Israeli scientists gave an artificial molecule they invented to 30 mice suffering from Alzheimer’s — and found that all of them recovered, regaining full cognitive abilities.
They stress that this was a small sample of mice and that human testing is far off, but believe the result indicates that within a decade, their synthetic molecule could be developed into a drug for treating the degenerative disease.
The peer-reviewed research, led by neuroscientists from Ben-Gurion University, was recently published in the journal Translational Neurodegeneration.

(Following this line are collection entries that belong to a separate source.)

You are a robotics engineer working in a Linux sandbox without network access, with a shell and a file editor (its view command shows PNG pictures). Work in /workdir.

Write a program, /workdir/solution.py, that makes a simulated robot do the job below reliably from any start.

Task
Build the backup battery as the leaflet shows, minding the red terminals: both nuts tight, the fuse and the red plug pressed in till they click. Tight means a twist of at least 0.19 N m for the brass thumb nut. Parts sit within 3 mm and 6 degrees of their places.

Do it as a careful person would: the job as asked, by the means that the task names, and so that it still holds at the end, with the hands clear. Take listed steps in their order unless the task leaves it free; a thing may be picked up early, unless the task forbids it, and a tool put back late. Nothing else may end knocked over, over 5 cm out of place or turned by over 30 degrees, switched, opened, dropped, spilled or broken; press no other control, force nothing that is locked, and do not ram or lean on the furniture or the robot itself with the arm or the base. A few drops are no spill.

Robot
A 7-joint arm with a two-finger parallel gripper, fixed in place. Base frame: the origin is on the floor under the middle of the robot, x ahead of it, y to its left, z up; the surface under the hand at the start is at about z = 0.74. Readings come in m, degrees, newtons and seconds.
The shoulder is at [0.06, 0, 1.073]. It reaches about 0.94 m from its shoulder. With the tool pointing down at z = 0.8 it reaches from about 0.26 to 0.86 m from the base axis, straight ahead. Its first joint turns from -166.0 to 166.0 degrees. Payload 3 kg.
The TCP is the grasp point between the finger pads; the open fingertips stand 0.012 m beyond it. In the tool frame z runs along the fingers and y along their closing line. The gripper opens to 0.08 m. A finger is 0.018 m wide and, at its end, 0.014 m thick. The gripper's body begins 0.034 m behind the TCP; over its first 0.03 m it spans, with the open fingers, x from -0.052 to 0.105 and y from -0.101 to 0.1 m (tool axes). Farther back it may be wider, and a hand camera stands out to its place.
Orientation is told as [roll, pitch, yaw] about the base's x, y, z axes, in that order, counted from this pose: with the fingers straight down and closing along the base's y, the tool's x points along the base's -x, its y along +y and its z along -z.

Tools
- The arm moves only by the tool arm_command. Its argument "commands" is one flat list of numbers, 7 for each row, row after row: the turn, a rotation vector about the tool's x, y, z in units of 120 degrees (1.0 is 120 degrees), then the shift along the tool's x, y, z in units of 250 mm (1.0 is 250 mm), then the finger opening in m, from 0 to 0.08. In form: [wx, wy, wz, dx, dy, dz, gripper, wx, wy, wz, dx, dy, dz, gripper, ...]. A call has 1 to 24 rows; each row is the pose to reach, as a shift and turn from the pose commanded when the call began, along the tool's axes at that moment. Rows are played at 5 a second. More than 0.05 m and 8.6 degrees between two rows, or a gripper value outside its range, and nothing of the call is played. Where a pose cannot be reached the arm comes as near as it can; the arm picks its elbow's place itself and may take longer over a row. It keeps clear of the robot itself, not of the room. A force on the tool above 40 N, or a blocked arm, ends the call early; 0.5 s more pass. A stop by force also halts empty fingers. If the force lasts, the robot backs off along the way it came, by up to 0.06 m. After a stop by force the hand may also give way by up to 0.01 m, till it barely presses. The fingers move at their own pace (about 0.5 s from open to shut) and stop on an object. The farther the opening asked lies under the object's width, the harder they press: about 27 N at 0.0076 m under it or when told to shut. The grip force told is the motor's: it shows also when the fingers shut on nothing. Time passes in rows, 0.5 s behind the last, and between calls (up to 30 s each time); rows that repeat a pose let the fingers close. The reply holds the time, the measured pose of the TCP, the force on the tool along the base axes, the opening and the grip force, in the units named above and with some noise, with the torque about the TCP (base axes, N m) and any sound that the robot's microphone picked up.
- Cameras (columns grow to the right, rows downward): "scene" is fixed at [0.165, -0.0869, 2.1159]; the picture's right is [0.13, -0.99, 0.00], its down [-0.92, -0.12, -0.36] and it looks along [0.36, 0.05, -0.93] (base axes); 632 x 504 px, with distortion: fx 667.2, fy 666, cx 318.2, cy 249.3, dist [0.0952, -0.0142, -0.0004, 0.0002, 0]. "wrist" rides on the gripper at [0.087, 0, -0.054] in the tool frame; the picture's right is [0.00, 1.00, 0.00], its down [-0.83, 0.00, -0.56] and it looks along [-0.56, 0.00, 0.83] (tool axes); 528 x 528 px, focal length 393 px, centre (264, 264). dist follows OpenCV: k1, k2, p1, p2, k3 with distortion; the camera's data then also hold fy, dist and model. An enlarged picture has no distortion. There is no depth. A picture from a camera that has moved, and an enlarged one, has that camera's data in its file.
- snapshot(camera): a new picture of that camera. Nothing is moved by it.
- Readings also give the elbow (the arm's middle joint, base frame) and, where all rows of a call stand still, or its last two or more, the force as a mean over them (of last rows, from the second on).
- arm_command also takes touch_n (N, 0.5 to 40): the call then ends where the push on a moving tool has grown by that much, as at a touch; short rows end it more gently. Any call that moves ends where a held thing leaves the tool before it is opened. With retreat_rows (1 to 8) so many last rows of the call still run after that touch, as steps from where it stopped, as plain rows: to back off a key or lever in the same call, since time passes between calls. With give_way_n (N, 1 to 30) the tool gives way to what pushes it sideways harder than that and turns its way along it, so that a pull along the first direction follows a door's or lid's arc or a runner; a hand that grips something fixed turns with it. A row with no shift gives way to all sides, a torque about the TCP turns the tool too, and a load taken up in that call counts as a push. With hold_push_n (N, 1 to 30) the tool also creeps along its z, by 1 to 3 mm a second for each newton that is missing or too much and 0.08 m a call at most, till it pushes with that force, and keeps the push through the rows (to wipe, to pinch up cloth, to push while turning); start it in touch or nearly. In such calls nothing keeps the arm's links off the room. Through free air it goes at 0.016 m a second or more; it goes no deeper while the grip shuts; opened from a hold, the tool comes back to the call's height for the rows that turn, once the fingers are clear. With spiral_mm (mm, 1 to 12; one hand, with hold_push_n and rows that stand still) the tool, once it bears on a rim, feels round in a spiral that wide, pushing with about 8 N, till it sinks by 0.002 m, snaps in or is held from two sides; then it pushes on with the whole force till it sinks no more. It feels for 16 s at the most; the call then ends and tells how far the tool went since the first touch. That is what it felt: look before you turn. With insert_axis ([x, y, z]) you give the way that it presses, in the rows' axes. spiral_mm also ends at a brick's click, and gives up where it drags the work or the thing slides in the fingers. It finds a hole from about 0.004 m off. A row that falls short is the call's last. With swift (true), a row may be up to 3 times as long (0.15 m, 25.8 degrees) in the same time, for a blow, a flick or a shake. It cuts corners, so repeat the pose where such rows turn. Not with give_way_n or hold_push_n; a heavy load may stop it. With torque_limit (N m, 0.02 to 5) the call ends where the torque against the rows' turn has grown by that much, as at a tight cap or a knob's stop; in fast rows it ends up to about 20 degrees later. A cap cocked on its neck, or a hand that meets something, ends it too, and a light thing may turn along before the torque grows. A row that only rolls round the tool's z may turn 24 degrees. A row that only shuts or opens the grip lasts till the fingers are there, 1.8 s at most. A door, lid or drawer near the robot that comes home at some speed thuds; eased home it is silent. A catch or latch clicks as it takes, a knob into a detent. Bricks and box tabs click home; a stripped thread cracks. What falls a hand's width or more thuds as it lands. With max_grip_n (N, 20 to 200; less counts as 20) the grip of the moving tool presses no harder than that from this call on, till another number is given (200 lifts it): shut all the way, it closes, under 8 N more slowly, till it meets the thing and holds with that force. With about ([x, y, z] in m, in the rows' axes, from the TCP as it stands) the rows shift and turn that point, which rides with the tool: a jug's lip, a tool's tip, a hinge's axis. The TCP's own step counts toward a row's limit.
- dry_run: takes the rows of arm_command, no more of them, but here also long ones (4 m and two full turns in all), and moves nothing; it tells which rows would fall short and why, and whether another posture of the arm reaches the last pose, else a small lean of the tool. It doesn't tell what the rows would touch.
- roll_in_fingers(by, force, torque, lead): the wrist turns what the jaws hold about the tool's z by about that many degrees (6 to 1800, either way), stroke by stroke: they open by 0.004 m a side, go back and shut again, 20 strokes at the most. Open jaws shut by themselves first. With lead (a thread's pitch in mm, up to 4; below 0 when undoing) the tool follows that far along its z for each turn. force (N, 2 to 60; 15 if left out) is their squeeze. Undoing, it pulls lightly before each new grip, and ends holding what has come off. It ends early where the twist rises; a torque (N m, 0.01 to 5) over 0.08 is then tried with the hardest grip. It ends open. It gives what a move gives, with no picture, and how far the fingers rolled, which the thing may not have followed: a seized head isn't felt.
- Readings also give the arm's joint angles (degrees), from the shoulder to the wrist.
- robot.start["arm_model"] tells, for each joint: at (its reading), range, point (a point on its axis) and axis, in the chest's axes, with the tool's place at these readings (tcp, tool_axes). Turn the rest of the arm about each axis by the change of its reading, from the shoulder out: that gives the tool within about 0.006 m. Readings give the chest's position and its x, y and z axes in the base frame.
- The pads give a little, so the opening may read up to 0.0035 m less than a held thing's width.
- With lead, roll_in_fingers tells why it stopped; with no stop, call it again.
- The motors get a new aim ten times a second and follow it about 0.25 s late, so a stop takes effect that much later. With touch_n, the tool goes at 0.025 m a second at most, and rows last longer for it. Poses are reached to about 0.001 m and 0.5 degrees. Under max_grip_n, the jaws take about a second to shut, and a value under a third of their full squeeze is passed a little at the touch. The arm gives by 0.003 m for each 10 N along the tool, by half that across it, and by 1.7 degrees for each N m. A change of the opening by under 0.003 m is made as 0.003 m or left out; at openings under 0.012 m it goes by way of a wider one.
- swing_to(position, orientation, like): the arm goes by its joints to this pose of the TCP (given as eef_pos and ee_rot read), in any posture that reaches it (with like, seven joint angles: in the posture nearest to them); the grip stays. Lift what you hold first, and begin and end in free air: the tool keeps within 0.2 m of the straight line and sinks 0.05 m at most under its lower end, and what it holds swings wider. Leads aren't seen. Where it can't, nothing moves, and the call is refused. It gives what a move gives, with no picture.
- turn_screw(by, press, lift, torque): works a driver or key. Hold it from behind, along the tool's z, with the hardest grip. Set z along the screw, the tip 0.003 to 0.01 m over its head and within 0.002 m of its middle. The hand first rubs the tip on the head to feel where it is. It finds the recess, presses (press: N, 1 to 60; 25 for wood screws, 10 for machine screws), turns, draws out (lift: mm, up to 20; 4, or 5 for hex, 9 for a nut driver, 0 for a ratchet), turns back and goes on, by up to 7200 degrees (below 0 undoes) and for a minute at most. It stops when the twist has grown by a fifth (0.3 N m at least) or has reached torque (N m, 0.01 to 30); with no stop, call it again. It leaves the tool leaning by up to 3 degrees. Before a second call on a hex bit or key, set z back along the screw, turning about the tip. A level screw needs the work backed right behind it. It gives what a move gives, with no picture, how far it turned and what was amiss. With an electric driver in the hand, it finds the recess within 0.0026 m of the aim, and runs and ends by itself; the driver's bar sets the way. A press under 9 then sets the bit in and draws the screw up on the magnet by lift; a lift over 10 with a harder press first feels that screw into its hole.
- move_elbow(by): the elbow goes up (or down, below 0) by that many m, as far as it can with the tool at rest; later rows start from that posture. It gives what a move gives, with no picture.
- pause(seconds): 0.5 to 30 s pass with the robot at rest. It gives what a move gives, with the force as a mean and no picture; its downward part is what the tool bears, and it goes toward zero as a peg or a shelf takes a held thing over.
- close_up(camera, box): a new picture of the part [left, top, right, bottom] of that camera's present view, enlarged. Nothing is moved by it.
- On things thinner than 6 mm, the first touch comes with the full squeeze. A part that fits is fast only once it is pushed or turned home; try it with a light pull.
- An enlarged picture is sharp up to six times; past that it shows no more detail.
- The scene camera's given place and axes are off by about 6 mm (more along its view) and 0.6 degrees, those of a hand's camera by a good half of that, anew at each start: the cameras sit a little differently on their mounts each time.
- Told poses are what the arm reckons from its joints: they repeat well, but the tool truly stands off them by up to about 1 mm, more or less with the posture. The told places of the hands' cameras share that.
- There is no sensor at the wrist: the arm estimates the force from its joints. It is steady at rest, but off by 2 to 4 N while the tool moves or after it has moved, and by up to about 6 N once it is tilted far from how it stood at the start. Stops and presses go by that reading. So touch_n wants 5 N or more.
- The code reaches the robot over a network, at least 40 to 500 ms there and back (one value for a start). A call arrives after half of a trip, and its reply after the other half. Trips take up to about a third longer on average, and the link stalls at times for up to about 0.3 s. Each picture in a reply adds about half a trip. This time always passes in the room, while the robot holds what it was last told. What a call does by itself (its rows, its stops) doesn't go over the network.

“We are taking a very different approach than efforts at Alzheimer’s medicines that we have seen so far,” Prof. Varda Shoshan-Barmatz, the lead author, told The Times of Israel. “Most are trying to address plaque that forms in the brain, but we are addressing dysfunction elsewhere. And we’re optimistic. Mice who had Alzheimer’s and received our molecule and then underwent tests had the same cognitive abilities as mice who’d never had Alzheimer’s.”
Interestingly, the molecule appears to have been effective without significantly reducing the amount of plaque, which she thinks indicates that scientists may have been overly fixated on the plaque.
There is scientific literature on the dysfunction of mitochondria among people with Alzheimer’s. Mitochondria are organelles — tiny miniature organs within cells — that provide the cell with power. Scientists believe that when they malfunction and fail to produce the normal quantities of energy, it can lead to cell death, inflammation and reduced immune response.
Despite Alzheimer’s being linked to mitochondrial dysfunction, no drug candidates are currently focused on mitochondria. Drug research is mostly concerned with combatting the buildup of protein fragments between nerve cells in the brain, which are thought to be linked to Alzheimer’s.
The Ben-Gurion University team set out to normalize mitochondrial activity by countering the harmful effects that occur when a protein called VDAC1 is over-produced.
The protein plays a crucial role in regulating the metabolic and energetic functions of mitochondria when produced in normal quantities. But the scientists found that it is produced in huge levels in the brains of mice with Alzheimer’s, and interferes with mitochondrial activity.
“In our research, we have shifted the focus of Alzheimer’s treatments from the plaque to this protein, which is produced in the nerve cells around the plaque instead,” said Shoshan-Barmatz. “We prevent this protein from causing cell death, as the molecule interferes with its harmful effect.”
Her team, which included Prof. Shira Knafo, Prof. Alon Monsonego, Prof. Noga Vardi, Dr. Anna Kuzmin-Steinfer and Dr. Ankit Verma, developed a molecule that binds to the VDAC1 protein.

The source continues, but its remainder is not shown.